There was plenty of talk last spring about Kris Bryant's demotion to Triple-A Iowa after he dominated spring training by hitting .425/.477/1.175 (no, that's not a misprint, that's a SLG of 1.175). He was 17-for-40 with nine home runs.
Even though Theo Epstein and his baseball brass said that the demotion was for "baseball reasons," it seemed evident that at least one reason for doing it was to keep Bryant in the minor leagues long enough so that the Cubs would get one extra year of team control. Bryant wound up being called up for "baseball reasons," when Mike Olt hit the disabled list after suffering a broken hand. Turned out that was one day after the Cubs got that one extra year of team control.
Much of this was forgotten during the Cubs' great year. But now, as Jeff Passan of Yahoo reports, Bryant (and also the Phillies' Maikel Franco) is filing a grievance regarding how the service-time issue was handled:
Chicago Cubs third baseman Kris Bryant and Philadelphia Phillies third baseman Maikel Franco have filed grievances against their teams alleging they were kept in the minor leagues unnecessarily and had their service time manipulated to delay future free agency, multiple major league sources told Yahoo Sports.
Potential service-time manipulation looms as a significant issue with Major League Baseball and the MLB Players Association ramping up discussions on a new collective-bargaining agreement after the current one expires Dec. 1, 2016. While neither case has yet to reach an arbitration panel, according to sources, the grievances indicate that players believe teams have not abided by the intention of service-time rules and operated in bad faith.
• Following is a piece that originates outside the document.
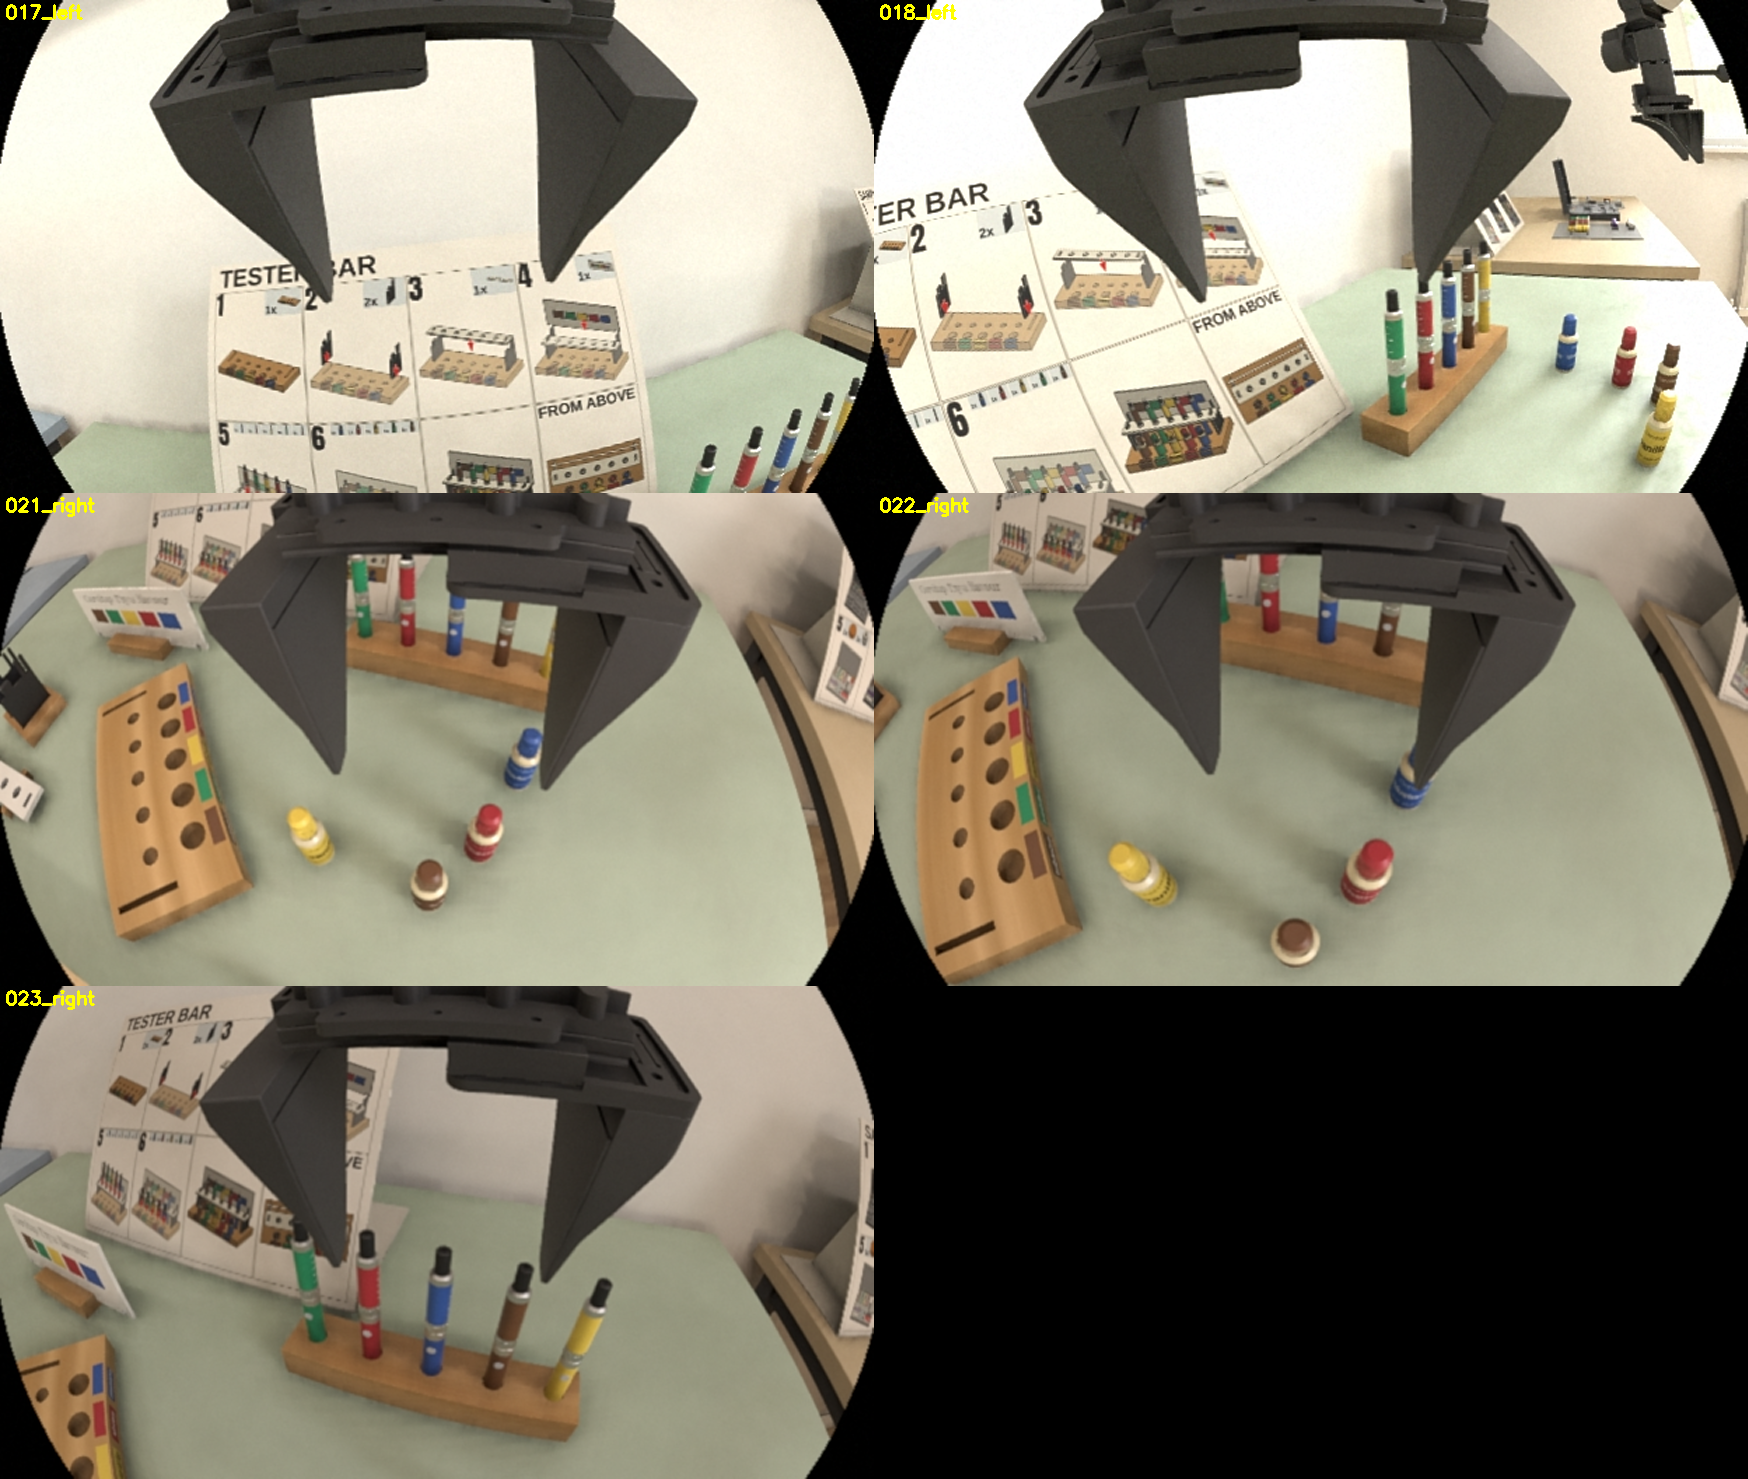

According to the article, Bryant's grievance was filed last April, presumably not long after he was called up. Eight months later, the grievance has yet to be heard by an arbitrator.
Passan goes on to note:
Neither Cubs president Theo Epstein, nor Bryant’s agent, Scott Boras, replied to requests for comment from Yahoo Sports. Phillies general manager Matt Klentak declined to comment.
The ultimate question for arbitrator Fredric Horowitz would concern whether teams acted in good faith, a thorny threshold that could prove difficult to demonstrate. The Bryant and Franco cases certainly aren’t outliers. Multiple other players considered filing grievances, sources told Yahoo Sports, including Houston Astros outfielder George Springer and Pittsburgh Pirates outfielder Gregory Polanco.
Look, we all know the charade that the current collective-bargaining agreement forces teams to go through in this sort of thing because of the way it allocates service time. Obviously the player would like to get to free agency earlier and the team would like to keep the player longer, so the compromise struck created this system, which is... a pretty bad one, in my opinion. It doesn't really make anyone happy. In this case the Cubs got what they wanted -- the extra year -- but in doing so they clearly didn't make Bryant (nor his agent) happy. Obviously, it didn't hurt Bryant's performance on the field at all, as he won the Rookie of the Year award and finished 11th in National League MVP voting.
It will be interesting to see what's ruled in this case and what, if any, penalty is assessed against the Cubs if Horowitz rules against them. (My guess: he won't, for reasons as noted by Passan above, that the threshold of "good faith" is too hard to prove.)
One thing is for sure: both sides have good reason to see this system changed in the next CBA.
If you were creating a system like this, how would you do it?